Pentagon says there is 'no definitive cause' for the Beirut blast

Pentagon says there is ‘no definitive cause’ for the Beirut blast after Trump claimed it was a ‘terrible attack’ – but spokesman admits many people believe it was ‘an unfortunate accident’

  • Pentagon spokesman said on Thursday no definitive cause of Beirut blast has been found so far, but he did not rule out an accident 
  • Explosion of tons highly explosive fertilizer in a waterfront warehouse killed at least 135 people and injured more than 5,000 in Lebanon on Tuesday 
  • President Trump called the blast a ‘terrible attack’ without providing evidence 
  • Defense Secretary Mark Esper later said of the explosion that ‘most believe it was an accident’  

A Department of Defense spokesperson said today that no definitive cause for the deadly explosion that ripped through Beirut this week has been identified so far, despite President Trump calling it an ‘attack’.
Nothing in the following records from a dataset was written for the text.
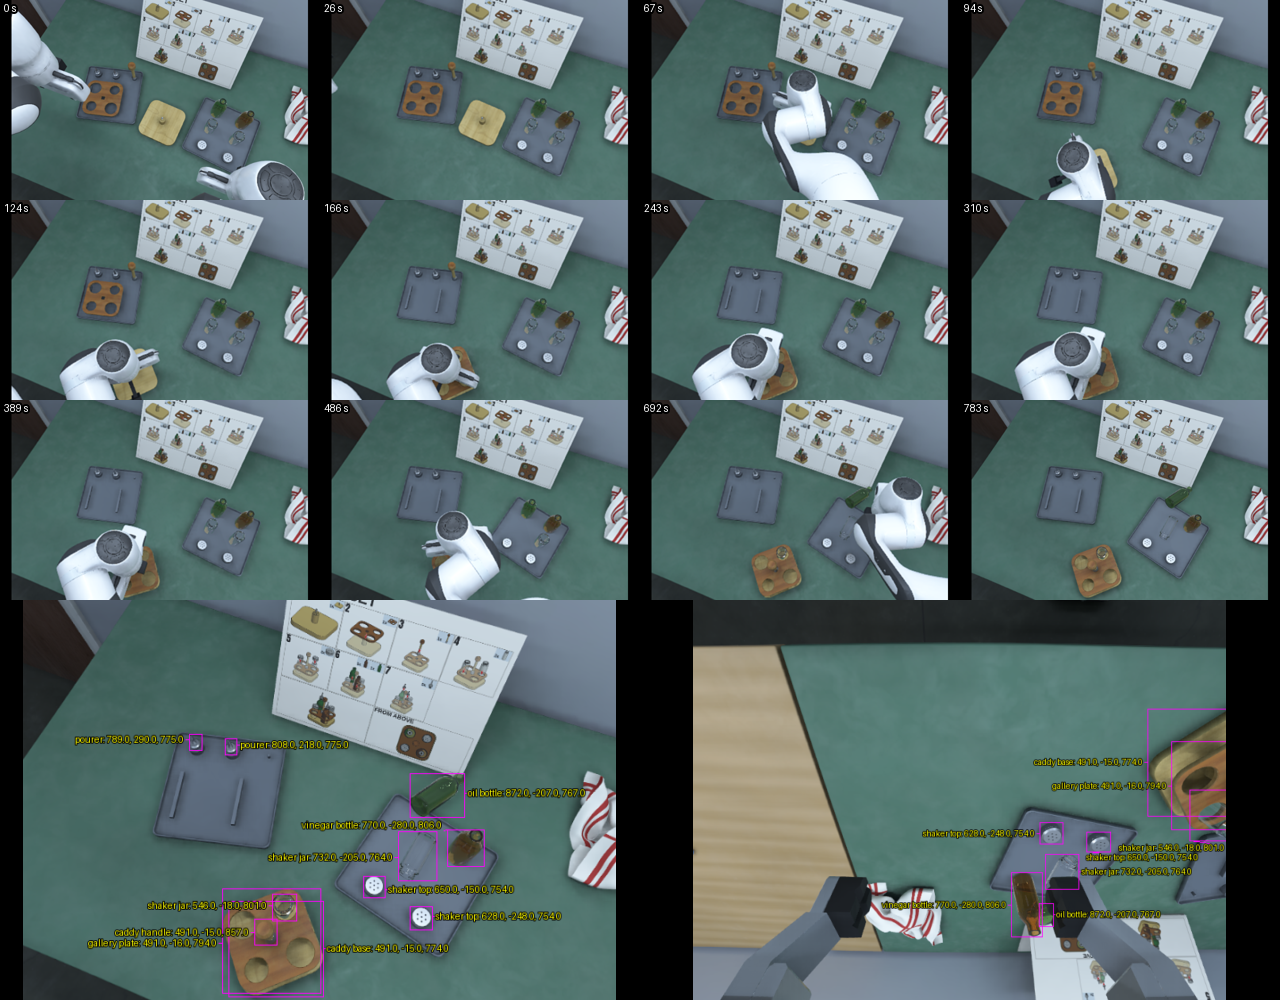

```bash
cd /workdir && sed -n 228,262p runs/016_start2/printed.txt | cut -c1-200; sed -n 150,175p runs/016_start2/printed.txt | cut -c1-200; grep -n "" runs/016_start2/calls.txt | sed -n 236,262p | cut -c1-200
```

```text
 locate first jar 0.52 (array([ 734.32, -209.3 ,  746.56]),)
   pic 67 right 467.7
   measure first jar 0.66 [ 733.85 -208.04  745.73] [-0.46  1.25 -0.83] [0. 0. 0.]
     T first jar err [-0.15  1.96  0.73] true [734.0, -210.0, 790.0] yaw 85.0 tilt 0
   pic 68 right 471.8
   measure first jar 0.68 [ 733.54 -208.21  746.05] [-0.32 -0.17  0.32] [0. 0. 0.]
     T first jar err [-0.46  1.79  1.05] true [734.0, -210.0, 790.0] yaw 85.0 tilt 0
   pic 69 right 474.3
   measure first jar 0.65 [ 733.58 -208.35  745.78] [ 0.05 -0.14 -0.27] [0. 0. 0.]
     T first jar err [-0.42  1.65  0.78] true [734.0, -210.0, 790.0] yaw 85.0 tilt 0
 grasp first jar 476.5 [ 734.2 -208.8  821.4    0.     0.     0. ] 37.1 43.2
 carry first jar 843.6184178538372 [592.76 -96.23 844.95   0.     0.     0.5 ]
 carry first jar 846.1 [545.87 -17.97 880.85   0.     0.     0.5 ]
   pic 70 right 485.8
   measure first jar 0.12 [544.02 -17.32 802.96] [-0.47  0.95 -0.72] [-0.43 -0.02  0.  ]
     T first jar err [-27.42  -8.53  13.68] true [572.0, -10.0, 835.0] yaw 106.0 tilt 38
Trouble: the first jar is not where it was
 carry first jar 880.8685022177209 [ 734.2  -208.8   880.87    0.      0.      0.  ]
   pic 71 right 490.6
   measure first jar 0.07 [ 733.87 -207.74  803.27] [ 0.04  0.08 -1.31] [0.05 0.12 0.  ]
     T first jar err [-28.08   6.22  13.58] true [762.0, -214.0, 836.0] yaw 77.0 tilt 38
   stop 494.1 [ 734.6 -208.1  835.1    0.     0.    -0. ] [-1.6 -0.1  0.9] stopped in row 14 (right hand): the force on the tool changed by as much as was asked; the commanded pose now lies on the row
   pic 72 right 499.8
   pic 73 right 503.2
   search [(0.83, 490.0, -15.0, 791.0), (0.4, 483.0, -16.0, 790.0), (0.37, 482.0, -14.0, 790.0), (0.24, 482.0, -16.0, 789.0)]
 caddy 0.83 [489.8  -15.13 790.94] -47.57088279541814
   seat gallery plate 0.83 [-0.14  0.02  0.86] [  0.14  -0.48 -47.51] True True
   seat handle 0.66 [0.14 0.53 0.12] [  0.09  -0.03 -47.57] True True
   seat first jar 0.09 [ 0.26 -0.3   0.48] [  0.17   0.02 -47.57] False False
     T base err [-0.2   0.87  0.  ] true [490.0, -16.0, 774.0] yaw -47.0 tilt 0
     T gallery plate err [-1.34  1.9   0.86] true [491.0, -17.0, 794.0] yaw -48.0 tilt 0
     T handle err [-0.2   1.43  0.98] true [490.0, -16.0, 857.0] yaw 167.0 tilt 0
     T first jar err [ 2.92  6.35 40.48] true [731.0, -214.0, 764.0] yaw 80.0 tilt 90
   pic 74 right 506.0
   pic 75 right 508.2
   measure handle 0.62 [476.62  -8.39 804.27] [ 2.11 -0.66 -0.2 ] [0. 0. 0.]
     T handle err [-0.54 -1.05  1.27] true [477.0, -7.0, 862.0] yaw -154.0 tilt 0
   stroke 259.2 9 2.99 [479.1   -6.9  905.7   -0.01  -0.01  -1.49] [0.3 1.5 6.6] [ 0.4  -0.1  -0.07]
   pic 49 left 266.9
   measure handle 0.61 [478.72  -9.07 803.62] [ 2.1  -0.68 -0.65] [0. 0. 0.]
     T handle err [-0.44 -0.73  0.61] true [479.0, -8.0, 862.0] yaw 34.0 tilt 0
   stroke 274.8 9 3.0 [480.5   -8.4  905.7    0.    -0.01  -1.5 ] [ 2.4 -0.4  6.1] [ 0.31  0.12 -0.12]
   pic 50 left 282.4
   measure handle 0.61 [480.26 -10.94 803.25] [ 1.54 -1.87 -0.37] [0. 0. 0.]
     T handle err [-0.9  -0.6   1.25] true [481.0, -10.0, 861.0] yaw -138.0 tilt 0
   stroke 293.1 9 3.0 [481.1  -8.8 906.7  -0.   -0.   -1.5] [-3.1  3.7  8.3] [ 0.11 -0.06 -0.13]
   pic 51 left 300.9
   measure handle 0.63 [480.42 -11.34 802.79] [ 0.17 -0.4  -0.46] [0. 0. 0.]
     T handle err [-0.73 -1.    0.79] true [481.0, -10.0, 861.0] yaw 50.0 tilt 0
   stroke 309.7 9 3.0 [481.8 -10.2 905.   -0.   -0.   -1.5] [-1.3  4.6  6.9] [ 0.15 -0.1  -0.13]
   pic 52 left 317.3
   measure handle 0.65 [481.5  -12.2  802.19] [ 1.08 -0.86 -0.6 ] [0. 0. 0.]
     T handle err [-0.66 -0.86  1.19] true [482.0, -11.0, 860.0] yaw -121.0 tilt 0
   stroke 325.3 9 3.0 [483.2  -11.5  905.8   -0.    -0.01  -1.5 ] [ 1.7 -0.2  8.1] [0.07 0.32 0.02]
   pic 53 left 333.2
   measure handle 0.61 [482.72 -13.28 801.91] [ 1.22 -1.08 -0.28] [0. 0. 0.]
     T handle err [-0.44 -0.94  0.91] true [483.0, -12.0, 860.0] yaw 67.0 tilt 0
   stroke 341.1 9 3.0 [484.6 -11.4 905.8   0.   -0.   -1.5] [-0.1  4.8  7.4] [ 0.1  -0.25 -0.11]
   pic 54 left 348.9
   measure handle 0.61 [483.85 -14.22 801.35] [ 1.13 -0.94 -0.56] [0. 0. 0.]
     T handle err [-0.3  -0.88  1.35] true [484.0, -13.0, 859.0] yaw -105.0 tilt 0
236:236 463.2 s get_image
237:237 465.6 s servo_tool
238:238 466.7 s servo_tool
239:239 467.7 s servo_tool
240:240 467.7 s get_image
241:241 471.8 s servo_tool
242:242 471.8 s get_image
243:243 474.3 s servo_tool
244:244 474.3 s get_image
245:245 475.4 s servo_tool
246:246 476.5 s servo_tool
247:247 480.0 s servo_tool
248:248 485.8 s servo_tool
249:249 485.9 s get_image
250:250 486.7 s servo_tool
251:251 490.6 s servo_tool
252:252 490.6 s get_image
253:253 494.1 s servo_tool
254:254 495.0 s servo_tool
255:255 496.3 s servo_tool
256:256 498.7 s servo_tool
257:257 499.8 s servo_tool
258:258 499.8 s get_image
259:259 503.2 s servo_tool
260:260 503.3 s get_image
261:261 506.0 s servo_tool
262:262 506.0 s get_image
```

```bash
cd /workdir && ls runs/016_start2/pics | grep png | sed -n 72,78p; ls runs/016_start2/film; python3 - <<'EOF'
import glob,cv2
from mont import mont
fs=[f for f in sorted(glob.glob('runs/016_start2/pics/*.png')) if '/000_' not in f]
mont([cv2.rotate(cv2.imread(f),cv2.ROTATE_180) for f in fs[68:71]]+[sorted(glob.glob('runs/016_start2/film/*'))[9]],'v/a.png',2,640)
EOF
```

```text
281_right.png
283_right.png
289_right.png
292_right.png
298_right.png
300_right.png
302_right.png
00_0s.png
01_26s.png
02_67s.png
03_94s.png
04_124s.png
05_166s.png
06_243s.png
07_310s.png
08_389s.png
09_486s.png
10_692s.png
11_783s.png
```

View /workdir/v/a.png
But he did not rule out that it was an accident. 

Pentagon representative Jonathan Hoffman addressed the ongoing investigation into Tuesday’s explosion in the Lebanese capital that killed 135 people, among them at least one American, and injured about 5,000 others during Thursday’s press briefing. 

Investigators in Lebanon focused on possible negligence in the storage of tons of a highly explosive fertilizer in a waterfront warehouse. 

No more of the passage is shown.